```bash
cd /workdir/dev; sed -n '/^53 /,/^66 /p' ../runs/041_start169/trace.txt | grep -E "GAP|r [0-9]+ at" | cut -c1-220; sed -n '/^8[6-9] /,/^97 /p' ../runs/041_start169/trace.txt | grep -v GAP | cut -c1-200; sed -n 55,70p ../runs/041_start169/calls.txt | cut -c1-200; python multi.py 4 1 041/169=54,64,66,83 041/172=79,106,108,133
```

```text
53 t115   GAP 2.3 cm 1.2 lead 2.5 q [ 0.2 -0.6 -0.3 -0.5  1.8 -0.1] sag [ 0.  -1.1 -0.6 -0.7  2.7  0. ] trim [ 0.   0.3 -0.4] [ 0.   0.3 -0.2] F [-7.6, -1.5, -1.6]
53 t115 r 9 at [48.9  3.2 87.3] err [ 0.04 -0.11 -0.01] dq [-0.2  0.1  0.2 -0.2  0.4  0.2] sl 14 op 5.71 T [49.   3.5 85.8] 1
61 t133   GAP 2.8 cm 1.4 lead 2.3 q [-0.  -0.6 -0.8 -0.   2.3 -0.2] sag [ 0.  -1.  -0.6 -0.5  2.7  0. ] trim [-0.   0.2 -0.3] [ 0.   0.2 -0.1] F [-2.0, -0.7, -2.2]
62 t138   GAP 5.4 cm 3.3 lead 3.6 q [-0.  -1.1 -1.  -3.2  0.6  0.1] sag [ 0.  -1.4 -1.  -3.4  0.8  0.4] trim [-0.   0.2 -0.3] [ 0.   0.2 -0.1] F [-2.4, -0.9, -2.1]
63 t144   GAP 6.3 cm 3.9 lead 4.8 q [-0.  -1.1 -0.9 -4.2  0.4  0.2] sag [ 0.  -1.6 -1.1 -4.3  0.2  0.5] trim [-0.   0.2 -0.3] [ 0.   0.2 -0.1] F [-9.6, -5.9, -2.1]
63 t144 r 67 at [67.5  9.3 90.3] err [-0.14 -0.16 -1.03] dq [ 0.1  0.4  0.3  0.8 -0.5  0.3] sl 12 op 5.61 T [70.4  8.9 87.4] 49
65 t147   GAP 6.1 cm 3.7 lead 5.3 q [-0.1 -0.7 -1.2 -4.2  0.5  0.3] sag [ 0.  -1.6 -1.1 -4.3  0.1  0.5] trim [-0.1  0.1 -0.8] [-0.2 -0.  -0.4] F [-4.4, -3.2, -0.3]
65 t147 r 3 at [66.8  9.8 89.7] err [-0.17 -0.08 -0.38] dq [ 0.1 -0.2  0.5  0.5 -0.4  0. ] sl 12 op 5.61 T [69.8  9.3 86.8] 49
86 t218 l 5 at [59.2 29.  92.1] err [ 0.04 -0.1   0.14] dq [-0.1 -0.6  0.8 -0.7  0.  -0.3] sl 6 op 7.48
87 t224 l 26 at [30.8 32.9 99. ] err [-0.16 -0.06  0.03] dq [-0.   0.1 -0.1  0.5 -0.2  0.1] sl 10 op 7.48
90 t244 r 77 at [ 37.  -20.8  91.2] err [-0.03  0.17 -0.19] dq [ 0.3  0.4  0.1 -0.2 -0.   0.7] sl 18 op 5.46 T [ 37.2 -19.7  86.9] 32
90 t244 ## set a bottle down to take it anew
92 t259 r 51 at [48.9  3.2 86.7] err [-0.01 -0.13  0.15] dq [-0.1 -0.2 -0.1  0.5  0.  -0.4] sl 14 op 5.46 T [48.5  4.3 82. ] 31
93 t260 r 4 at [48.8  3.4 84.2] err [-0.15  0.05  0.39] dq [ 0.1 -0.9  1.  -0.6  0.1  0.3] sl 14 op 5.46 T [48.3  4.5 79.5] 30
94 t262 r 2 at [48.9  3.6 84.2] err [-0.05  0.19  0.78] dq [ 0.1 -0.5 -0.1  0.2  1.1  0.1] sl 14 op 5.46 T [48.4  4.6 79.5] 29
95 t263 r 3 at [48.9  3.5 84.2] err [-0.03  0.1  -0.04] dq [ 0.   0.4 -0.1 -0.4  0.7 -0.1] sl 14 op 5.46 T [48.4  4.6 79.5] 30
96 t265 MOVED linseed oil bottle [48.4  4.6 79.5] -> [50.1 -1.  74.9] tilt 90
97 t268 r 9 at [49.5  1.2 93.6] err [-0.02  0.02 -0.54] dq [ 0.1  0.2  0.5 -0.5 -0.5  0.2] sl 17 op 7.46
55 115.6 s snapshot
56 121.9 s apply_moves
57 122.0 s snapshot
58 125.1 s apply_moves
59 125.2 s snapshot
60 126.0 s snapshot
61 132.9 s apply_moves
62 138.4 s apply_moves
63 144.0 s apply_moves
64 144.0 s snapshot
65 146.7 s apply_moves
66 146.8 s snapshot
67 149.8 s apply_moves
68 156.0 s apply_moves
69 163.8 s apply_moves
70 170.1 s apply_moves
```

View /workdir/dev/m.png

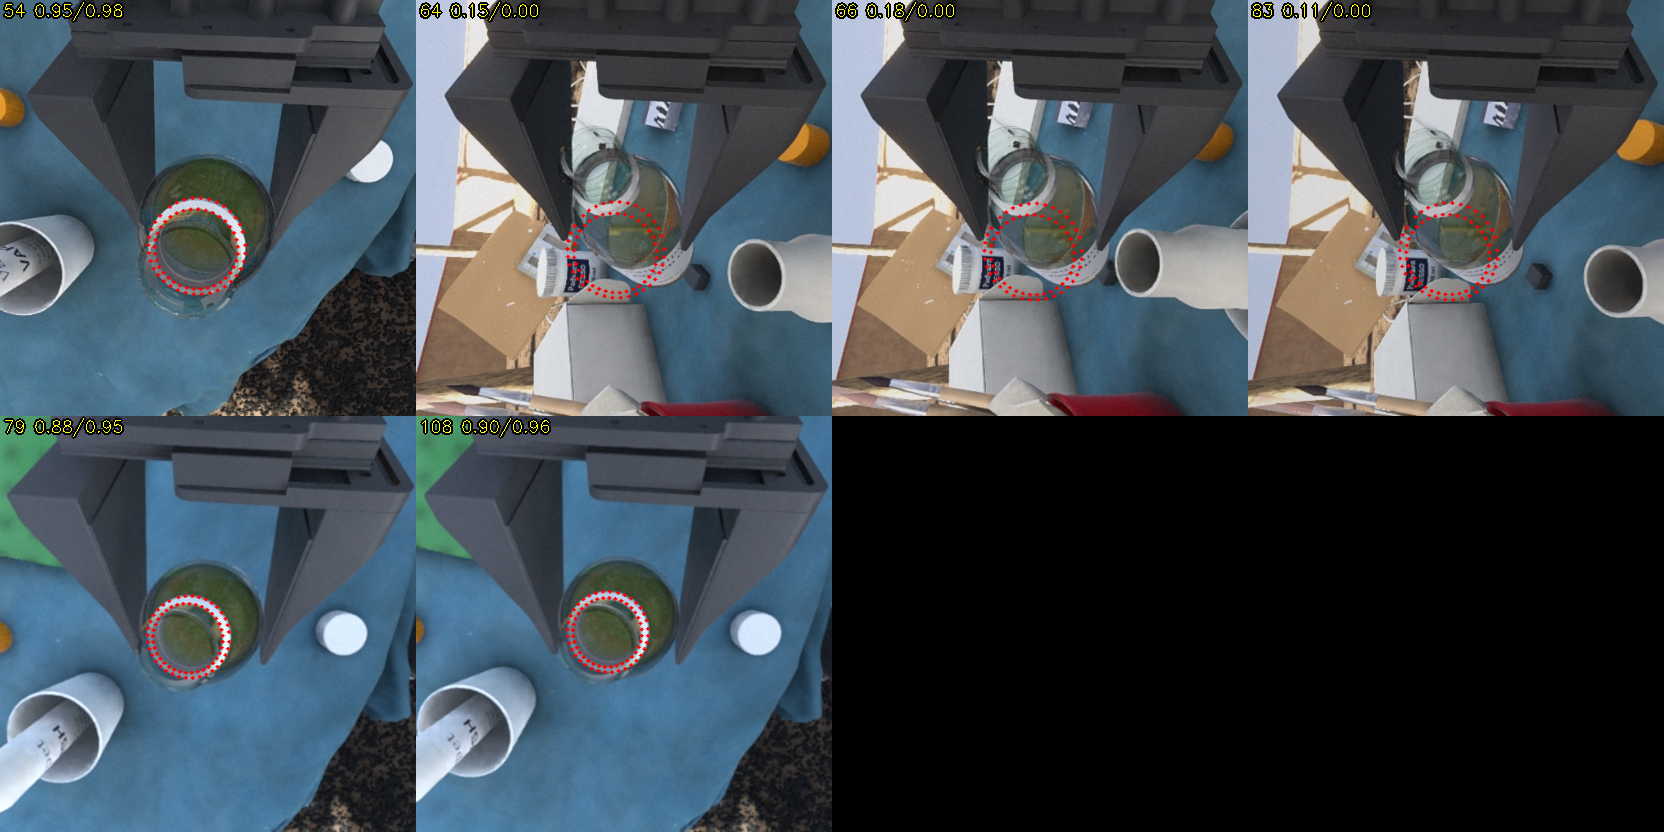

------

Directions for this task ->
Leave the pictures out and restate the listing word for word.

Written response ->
```bash
cd /workdir/dev; sed -n '/^53 /,/^66 /p' ../runs/041_start169/trace.txt | grep -E "GAP|r [0-9]+ at" | cut -c1-220; sed -n '/^8[6-9] /,/^97 /p' ../runs/041_start169/trace.txt | grep -v GAP | cut -c1-200; sed -n 55,70p ../runs/041_start169/calls.txt | cut -c1-200; python multi.py 4 1 041/169=54,64,66,83 041/172=79,106,108,133
```

```text
53 t115   GAP 2.3 cm 1.2 lead 2.5 q [ 0.2 -0.6 -0.3 -0.5  1.8 -0.1] sag [ 0.  -1.1 -0.6 -0.7  2.7  0. ] trim [ 0.   0.3 -0.4] [ 0.   0.3 -0.2] F [-7.6, -1.5, -1.6]
53 t115 r 9 at [48.9  3.2 87.3] err [ 0.04 -0.11 -0.01] dq [-0.2  0.1  0.2 -0.2  0.4  0.2] sl 14 op 5.71 T [49.   3.5 85.8] 1
61 t133   GAP 2.8 cm 1.4 lead 2.3 q [-0.  -0.6 -0.8 -0.   2.3 -0.2] sag [ 0.  -1.  -0.6 -0.5  2.7  0. ] trim [-0.   0.2 -0.3] [ 0.   0.2 -0.1] F [-2.0, -0.7, -2.2]
62 t138   GAP 5.4 cm 3.3 lead 3.6 q [-0.  -1.1 -1.  -3.2  0.6  0.1] sag [ 0.  -1.4 -1.  -3.4  0.8  0.4] trim [-0.   0.2 -0.3] [ 0.   0.2 -0.1] F [-2.4, -0.9, -2.1]
63 t144   GAP 6.3 cm 3.9 lead 4.8 q [-0.  -1.1 -0.9 -4.2  0.4  0.2] sag [ 0.  -1.6 -1.1 -4.3  0.2  0.5] trim [-0.   0.2 -0.3] [ 0.   0.2 -0.1] F [-9.6, -5.9, -2.1]
63 t144 r 67 at [67.5  9.3 90.3] err [-0.14 -0.16 -1.03] dq [ 0.1  0.4  0.3  0.8 -0.5  0.3] sl 12 op 5.61 T [70.4  8.9 87.4] 49
65 t147   GAP 6.1 cm 3.7 lead 5.3 q [-0.1 -0.7 -1.2 -4.2  0.5  0.3] sag [ 0.  -1.6 -1.1 -4.3  0.1  0.5] trim [-0.1  0.1 -0.8] [-0.2 -0.  -0.4] F [-4.4, -3.2, -0.3]
65 t147 r 3 at [66.8  9.8 89.7] err [-0.17 -0.08 -0.38] dq [ 0.1 -0.2  0.5  0.5 -0.4  0. ] sl 12 op 5.61 T [69.8  9.3 86.8] 49
86 t218 l 5 at [59.2 29.  92.1] err [ 0.04 -0.1   0.14] dq [-0.1 -0.6  0.8 -0.7  0.  -0.3] sl 6 op 7.48
87 t224 l 26 at [30.8 32.9 99. ] err [-0.16 -0.06  0.03] dq [-0.   0.1 -0.1  0.5 -0.2  0.1] sl 10 op 7.48
90 t244 r 77 at [ 37.  -20.8  91.2] err [-0.03  0.17 -0.19] dq [ 0.3  0.4  0.1 -0.2 -0.   0.7] sl 18 op 5.46 T [ 37.2 -19.7  86.9] 32
90 t244 ## set a bottle down to take it anew
92 t259 r 51 at [48.9  3.2 86.7] err [-0.01 -0.13  0.15] dq [-0.1 -0.2 -0.1  0.5  0.  -0.4] sl 14 op 5.46 T [48.5  4.3 82. ] 31
93 t260 r 4 at [48.8  3.4 84.2] err [-0.15  0.05  0.39] dq [ 0.1 -0.9  1.  -0.6  0.1  0.3] sl 14 op 5.46 T [48.3  4.5 79.5] 30
94 t262 r 2 at [48.9  3.6 84.2] err [-0.05  0.19  0.78] dq [ 0.1 -0.5 -0.1  0.2  1.1  0.1] sl 14 op 5.46 T [48.4  4.6 79.5] 29
95 t263 r 3 at [48.9  3.5 84.2] err [-0.03  0.1  -0.04] dq [ 0.   0.4 -0.1 -0.4  0.7 -0.1] sl 14 op 5.46 T [48.4  4.6 79.5] 30
96 t265 MOVED linseed oil bottle [48.4  4.6 79.5] -> [50.1 -1.  74.9] tilt 90
97 t268 r 9 at [49.5  1.2 93.6] err [-0.02  0.02 -0.54] dq [ 0.1  0.2  0.5 -0.5 -0.5  0.2] sl 17 op 7.46
55 115.6 s snapshot
56 121.9 s apply_moves
57 122.0 s snapshot
58 125.1 s apply_moves
59 125.2 s snapshot
60 126.0 s snapshot
61 132.9 s apply_moves
62 138.4 s apply_moves
63 144.0 s apply_moves
64 144.0 s snapshot
65 146.7 s apply_moves
66 146.8 s snapshot
67 149.8 s apply_moves
68 156.0 s apply_moves
69 163.8 s apply_moves
70 170.1 s apply_moves
```

View /workdir/dev/m.png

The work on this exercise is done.